In March 1932, the Pulaski County portion of the Abbeville–Hawkinsville segment had a sand clay or top soil. Later that year, two segments had completed grading, but no surface course: nearly the entire Wilcox County portion of the Fitzgerald–Abbeville segment and the entire Pulaski County portion of the Abbeville–Hawkinsville segment. A small portion just south-southeast of the Wilcox–Pulaski county line was under construction. In August of that year, a portion north-northwest of Abbeville was under construction. The next month, nearly the entire Jasper County portion of the Monticello–Covington segment had a completed surface, while the Nashville–Alapaha segment was under construction. By the middle of 1933, two segments were indicated to be under construction: the Lakeland–Nashville segment and the entire Berrien County portion of the Alapaha–Ocilla segment. In June that year, the Lanier County portion of the Lakeland–Nashville segment had a completed hard surface. The next month, the Berrien County portion of the Lakeland–Nashville segment had completed grading, but was not surfaced. In August of that year, the Fitzgerald–Abbeville segment had a completed hard surface. At the end of the year, the entire segment from Gainesville to the North Carolina state line also had a completed hard surface. A few months later, from Nashville to the Berrien–Irwin county line, the highway had completed grading, but was not surfaced.

Two segments of SR 11 were indicated to be under construction: the Jasper County portion of the Gray–Monticello segment and the segment from Social Circle to Winder. Later that year, two segments had a completed hard surface: the Lanier County portion of the Lakeland–Ray City segment and a segment in Alapaha. Two segments had completed grading, but was not surfaced: the Ray City–Alapaha segment and the Berrien County portion of the Alapaha–Ocilla segment. At the end of the next year, US 129 was extended on SR 11 from Turners Corner to the North Carolina state line. Two segments had a completed hard surface: a segment north-northwest of Abbeville and the segment from east of Covington to Monroe. By the middle of 1935, three segments had a completed hard surface: nearly the entire Wilcox County portion of the Abbeville–Hawkinsville segment, a segment south-southeast of Hawkinsville, and the entire Jasper County portion. Three segments were indicated to be under construction: the entire Jones County portion of the Gray–Monticello segment, a segment north-northeast of Monroe, and the entire Hall County portion of the Jefferson–Gainesville segment. Later that year, a small portion just south of Ocilla had a completed hard surface. By the middle of 1936, two segments had a completed hard surface: the entire Wilcox County portion and the Newton County portion of the segment from Monticello to east of Covington. A few months later, two small segments had a completed hard surface: one just south of the Jones–Jasper county line and one just north-northwest of Monroe. The segment south of Statenville was under construction.
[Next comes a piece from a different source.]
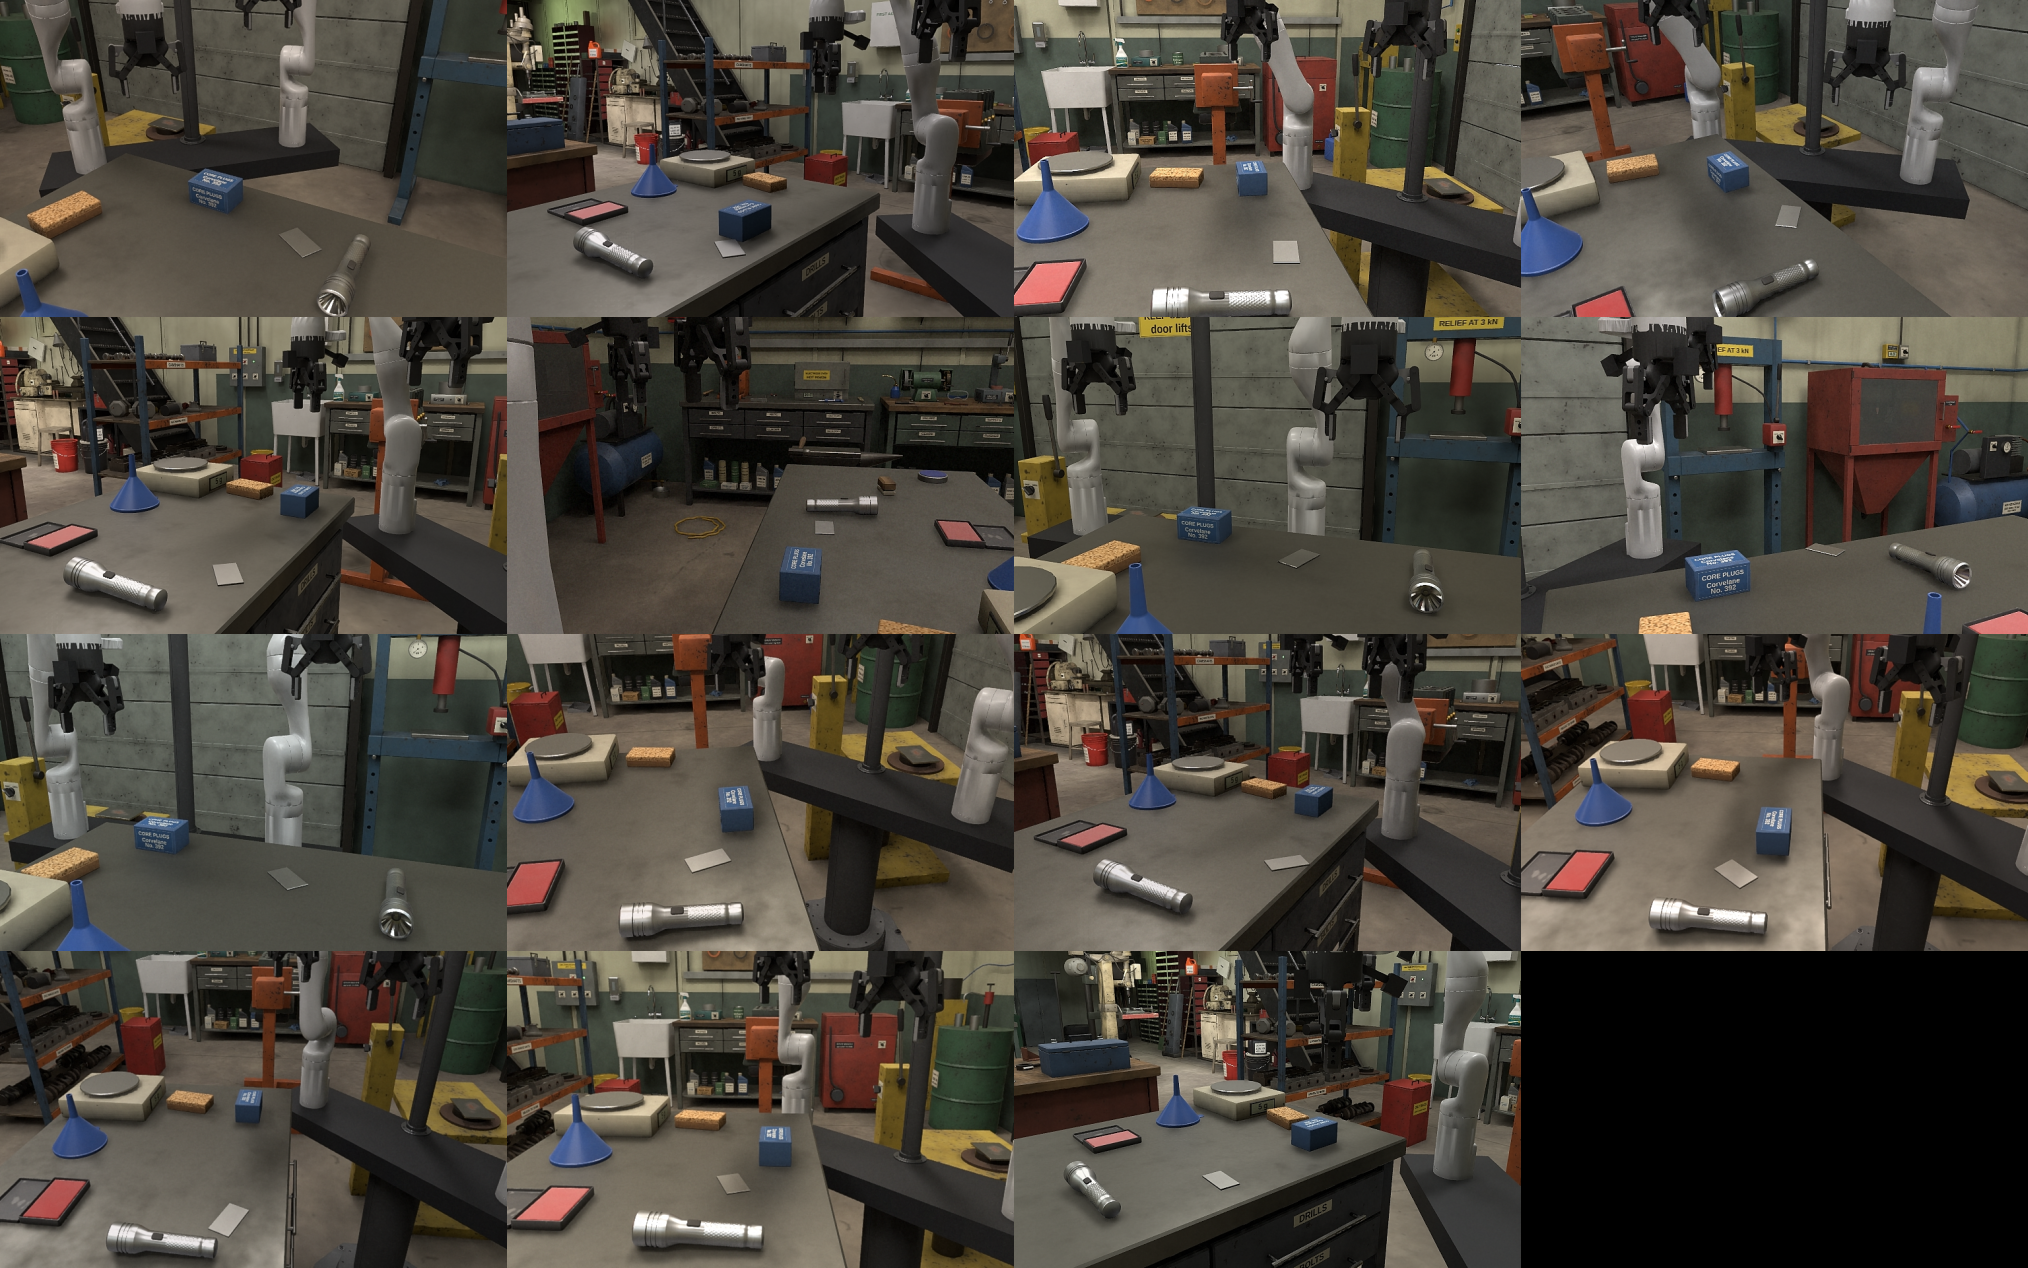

By the end of the year, the entire Pulaski County portion had a completed hard surface. A few months later, the Berrien County portion of the Alapaha–Ocilla segment had completed grading, but was not surfaced. By the middle of 1937, the portion south of Statenville also had this same treatment. A few months later, SR 11's Statenville–Lakeland segment was shifted eastward. It traveled through Stockton to a point east of Lakeland and turned left on SR 65 and then SR 31 to Lakeland. There, it continued its former path. The Berrien County portion of the Alapaha–Ocilla segment had a completed hard surface. By the end of the year, the Alapaha–Ocilla segment had a completed hard surface. A segment in Lakeland had completed grading, but was not surfaced. Three segments were indicated to be under construction: nearly the entire Echols County portion of the Statenville–Stockton segment, a segment north of Stockton, and the Barrow County portion of the Monroe–Winder segment. The next year, two segments had a completed hard surface: the Lakeland–Nashville segment and the Hall County portion of the Jefferson–Gainesville segment. Three segments had completed grading, but was not surfaced: the Lanier County portion of the Stockton–Lakeland segment, a segment from north-northwest of Monroe to Winder, and the Jackson County portion of the Jefferson–Gainesville segment. The Echols County portion of the Statnville–Stockton segment was indicated to be under construction. By the middle of 1939, two segments had a completed hard surface: the Nashville–Alapaha segment and a small portion southeast of the Jackson–Hall county line. From north-northwest of Monroe to Winder, SR 11 had a sand clay or top soil surface. The decade ended with the entire segment from the Florida state line to Lakeland having a completed hard surface.

===1940s to 1960s===
By the end of 1940, US 129 was extended through the state and designated on the portion of SR 11 from the Florida state line to Hawkinsville. A segment of SR 11 northwest of Jefferson had a completed hard surface. In 1942, the entire length of SR 11 had a completed hard surface. Between July 1957 and June 1960, at a point northeast of Byron, SR 49 was shifted off of US 41/SR 11 and onto a sole path to SR 247 south of Macon, then north-northwest on SR 247 to return to US 41/SR 11 south-southwest of Macon. Between June 1963 and the end of 1965, US 41 was shifted off of SR 11 in this same area, following SR 49 and SR 247, and returned to SR 11 south of Macon.

===1970s to 2000s===
In 1976, a portion of US 129 north of Hawkinsville was shifted west onto US 341/SR 11 from Hawkinsville to a point northwest of the city. In 1982, at a point northeast of Byron, SR 11 was shifted eastward onto US 41/SR 49 and then US 41/US 129/SR 49/SR 247 and headed north-northwest into Macon. By A decade later, a northeastern bypass of Perry, designated as SR 866, was proposed from US 341/SR 11 east of Perry to Interstate 75 (I-75) north-northwest of it. The next year, SR 11 was shifted onto the path of SR 866 and then resumed its northern routing on US 41. Its former path on US 341 and US 41 was redesignated as SR 11 Bus. In 1997, a western bypass of Arcade and Jefferson, designated as SR 837, was proposed from SR 82 in Arcade to US 129/SR 11 northwest of Jefferson. In 2001, this bypass was proposed to be extended northwest and west to end at US 129/SR 11 in Talmo. The next year, SR 837 was completed. In 2003, US 129 was shifted westward. It and SR 11 replaced the northern part of SR 837. The former path of US 129 became US 129 Bus. on SR 15 Alt. The southern part of SR 837 was redesignated as SR 11 Conn. By 2013, US 341 Byp. was designated on the northeastern bypass of Perry and its western extension.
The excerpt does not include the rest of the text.